Shapes of UX designer

Jason Mesut
Amplify Design
Published in
9 min readNov 3, 2017

Over the past 12 years I have obsessed over mapping designers. What type of designer someone was? What flavour? What shape? What skills? Getting beyond the title reductionism so rife in the UX industry.

A collision of two agencies — two ranges of designers

My obsession started in my early days at Oyster Partners (now Digitas). Back in 2005, we were dealing with some large growth in our teams as we were going through a merger with Framfab. We had a whole range of designers within Oyster’s Experience Architecture team. But Framfab’s UX team had a different range. More IA. More HCI. Less Designerly. We wondered: In what ways were we different? In what ways were we the same? What made a good one?

Seeking aspirational role models

A question from Giles. Top UK UX geezer.

Around the same sort of time, I was attending a UPA event (before the X) where a related question was asked. Giles Colborne, one of my favourite people in the industry, asked a few questions along the following lines. Who do we look up to? Who are our heroes? Who should we aspire to be?

As someone with a design background, I wasn’t inspired by the leading figure of the day. He was a figurehead for usability. He talked some sense. But, in no way could my colleagues and my peers connect with him. The superficial barriers were strong here. I shouldn’t have been so harsh. I had met the guy. But I wouldn’t have wanted to spend much time with him. He was not the sort of person I wanted to become.

Creating the perfect experience architect

The ‘Perfect EA’ Poster. Better when bigger.

Around this time, I remember seeing a call out for the first Euro IA conference. I thought this might be a great opportunity to try to define the perfect role model for our developing industry. I put messages out to people across Oyster and Framfab. To my ex-colleagues and industry peers. I asked around what people thought made a good user experience person. I was asking designers, developers, project managers, clients, CEOs and more.

I brought all the responses back and analysed them on full view within ‘The Big Space’ with Mike Mcintyre and a few others.

The top 18 attributes we identified, distilled and prioritised

We clustered, prioritised and abstracted to a set of attributes and skills. You could say characteristics I suppose. But the label didn’t matter for me. What was interesting was that most of the attributes were softer attributes. Thinking ones. Feeling ones. Not so much about hard skills like wireframing.

Body metaphors against the attributes

I then worked with Julian Cross, a designer at Oyster, to come up with some visual metaphors and the poster design. We were keen to have a focal point. Somewhere between our rational thinking and our silliness, we came up with body part metaphors. Some worked well, some less so. Either way, I thought it looked cool.

The attributes in a dial

We then came up with a chart to assess people on. Using the 18 attributes. We then picked 5 subjects and the leading figure of the time. We got three peers to review the subjects against the 18 criteria. One other designer, one developer, and one project/account manager.

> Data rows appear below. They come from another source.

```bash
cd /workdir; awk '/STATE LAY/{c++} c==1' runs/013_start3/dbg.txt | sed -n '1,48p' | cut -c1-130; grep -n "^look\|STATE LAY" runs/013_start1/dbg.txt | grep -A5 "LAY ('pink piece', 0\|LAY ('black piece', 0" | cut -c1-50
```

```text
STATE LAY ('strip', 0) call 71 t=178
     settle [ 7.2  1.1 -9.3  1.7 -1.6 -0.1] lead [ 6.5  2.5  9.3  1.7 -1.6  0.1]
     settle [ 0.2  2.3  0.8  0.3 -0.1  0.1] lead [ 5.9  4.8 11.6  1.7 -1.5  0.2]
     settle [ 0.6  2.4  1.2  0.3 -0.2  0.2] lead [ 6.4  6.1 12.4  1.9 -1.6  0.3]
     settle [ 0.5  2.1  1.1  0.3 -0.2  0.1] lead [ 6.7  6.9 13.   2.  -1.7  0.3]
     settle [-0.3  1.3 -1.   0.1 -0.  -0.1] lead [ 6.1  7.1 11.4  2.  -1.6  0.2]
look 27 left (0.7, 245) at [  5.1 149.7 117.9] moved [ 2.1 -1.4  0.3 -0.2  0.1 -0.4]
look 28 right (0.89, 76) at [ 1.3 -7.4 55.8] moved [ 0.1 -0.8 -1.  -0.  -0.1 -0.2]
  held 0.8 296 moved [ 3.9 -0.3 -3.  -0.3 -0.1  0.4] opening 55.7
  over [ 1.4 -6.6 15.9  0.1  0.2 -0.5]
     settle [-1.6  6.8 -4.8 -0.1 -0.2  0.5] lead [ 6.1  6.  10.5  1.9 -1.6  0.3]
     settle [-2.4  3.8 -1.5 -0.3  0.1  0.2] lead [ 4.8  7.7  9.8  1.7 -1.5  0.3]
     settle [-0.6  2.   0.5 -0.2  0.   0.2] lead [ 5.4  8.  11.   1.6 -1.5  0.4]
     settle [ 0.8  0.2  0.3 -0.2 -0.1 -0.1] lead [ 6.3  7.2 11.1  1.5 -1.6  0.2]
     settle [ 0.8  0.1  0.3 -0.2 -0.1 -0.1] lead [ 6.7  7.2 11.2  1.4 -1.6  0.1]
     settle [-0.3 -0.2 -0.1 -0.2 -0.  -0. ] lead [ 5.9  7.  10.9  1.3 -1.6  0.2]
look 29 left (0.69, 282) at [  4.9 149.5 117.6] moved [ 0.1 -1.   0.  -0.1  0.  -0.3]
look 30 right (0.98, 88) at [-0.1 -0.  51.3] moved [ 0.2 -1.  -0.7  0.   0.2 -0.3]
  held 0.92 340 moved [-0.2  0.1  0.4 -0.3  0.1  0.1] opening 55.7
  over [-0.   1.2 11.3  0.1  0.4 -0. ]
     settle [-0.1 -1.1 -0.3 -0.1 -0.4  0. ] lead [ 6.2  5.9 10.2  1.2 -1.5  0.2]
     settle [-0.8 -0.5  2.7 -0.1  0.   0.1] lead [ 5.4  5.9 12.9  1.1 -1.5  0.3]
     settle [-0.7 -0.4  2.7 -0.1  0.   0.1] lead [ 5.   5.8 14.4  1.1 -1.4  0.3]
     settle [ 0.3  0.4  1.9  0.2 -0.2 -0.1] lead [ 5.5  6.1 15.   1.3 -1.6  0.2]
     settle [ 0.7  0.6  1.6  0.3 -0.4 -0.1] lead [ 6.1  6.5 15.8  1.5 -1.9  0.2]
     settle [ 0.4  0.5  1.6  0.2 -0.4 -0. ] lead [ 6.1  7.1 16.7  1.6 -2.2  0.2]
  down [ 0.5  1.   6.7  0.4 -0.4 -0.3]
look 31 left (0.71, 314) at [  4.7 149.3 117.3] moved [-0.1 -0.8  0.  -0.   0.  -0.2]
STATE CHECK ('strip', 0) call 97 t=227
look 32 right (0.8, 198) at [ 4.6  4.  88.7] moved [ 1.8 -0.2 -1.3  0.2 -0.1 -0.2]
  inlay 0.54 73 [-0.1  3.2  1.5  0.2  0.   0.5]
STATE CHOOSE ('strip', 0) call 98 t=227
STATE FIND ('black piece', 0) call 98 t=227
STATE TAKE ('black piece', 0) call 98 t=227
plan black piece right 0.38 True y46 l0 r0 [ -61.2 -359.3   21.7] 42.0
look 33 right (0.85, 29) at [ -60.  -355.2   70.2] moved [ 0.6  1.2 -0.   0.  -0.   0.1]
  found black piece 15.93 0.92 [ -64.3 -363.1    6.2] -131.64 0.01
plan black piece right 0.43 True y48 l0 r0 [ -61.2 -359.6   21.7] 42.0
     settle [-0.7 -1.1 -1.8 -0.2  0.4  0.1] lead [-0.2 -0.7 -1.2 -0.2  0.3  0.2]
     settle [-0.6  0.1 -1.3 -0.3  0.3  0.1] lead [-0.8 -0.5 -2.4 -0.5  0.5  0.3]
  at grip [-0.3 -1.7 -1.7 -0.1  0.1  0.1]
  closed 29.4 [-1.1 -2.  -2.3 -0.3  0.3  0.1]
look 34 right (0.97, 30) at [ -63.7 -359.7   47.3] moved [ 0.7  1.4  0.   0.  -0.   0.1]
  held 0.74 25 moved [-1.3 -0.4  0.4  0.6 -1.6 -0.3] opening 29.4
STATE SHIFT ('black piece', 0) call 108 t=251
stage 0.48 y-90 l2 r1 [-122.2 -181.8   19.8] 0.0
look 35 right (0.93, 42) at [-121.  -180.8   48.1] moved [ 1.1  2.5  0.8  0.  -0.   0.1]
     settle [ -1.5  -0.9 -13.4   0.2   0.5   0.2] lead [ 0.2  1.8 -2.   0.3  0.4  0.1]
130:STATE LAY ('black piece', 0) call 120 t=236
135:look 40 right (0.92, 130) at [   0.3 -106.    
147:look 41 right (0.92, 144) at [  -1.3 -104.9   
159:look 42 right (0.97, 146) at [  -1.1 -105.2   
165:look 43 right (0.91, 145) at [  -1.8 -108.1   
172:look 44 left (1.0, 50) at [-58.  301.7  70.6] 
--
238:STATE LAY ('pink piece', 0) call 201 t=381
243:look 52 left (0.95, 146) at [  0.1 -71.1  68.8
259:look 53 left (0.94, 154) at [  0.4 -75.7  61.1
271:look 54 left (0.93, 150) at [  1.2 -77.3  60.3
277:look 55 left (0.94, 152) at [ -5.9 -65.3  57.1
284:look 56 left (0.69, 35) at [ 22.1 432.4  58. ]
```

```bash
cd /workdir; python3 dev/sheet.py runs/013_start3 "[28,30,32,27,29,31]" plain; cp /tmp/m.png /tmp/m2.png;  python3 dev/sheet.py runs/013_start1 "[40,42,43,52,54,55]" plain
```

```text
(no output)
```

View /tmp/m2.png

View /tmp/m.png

There was some resistance from one project manager. “I don’t feel comfortable doing this. We have a formal review process for this.” was one of the comments. I put him at ease, and said this wouldn’t affect the subject’s career. He helped in the end. Thanks Phil!!!!

Different ‘EAs’ different shapes

We then collated the results and put the charts on the poster, alongside our unfair guesses of said guru. The point was clear. No one individual would be perfect. It took a team of complementary skills and shapes. That feels very huggy. Job done.

After presenting the poster at Euro IA, which I think went well, we continued to use the poster at every careers event for the next 3–5 years. Even after I had left LBi. But, we hardly used it in the day to day.

You can get a copy of the poster here — it looks better huge obviously.

Blob mapping our industry

Soon after the poster, a bunch of the team at Oyster-Framfab attended an Adaptive Path course. I think it was in Amsterdam. My good friend and work inspiration, Warren Hutchinson, had taken inspiration from one of the models of UX. It was likely the product of Peter Merholz or Jesse James Garrett. Warren realised we could start mapping the teams against this simple framework. With blobs. We could quickly draw the shapes of the designers against the four areas. Experience Strategy. User Research. Interaction Design. Information Architecture.

A simple model of key UX skills/modes/domains

I really liked it and continued to reference it and build on it when I went to other agencies.

My post-rationalistic mapping to other disciplines

I also decided to include it in many of my talks, alongside The Perfect EA Poster. It got a lot of interest. And criticism. UX people can hardly agree on anything concrete.

I used to joke that the collective noun for UX folk was an ‘argument’, as in ‘an argument of UX’.

Despite others’ and my own criticism, I used it a lot in hiring. Explaining the categories. Drawing my own shape. Then asking a candidate to quickly draw theirs. No doubt, given the backlash against design exercises as part of hiring, someone will probably criticise the request of a candidate to use a pen in an interview. But, I wasn’t measuring them. I was just trying to understand how they saw themselves.

My shape from 2011

And I would ask people where they saw themselves growing. Adding arrows to their blobs. The purpose was to have an anchor for a discussion.

In parallel to doing this with people I was hiring, I would do it with my team as well. As part of their initial meetings. As part of their reviews. Every now and again. I think it helped.

Mapping team members and annotating

Part of its beauty was in its reductive nature, and the coarseness of the blob sketching done at pace.

Around that time I also started to manage more ‘visual’ designers. VDs — god they hated that term. “why can’t you just call it design?”. Because you can’t. That’s way too fluffy. It’s more complex than that.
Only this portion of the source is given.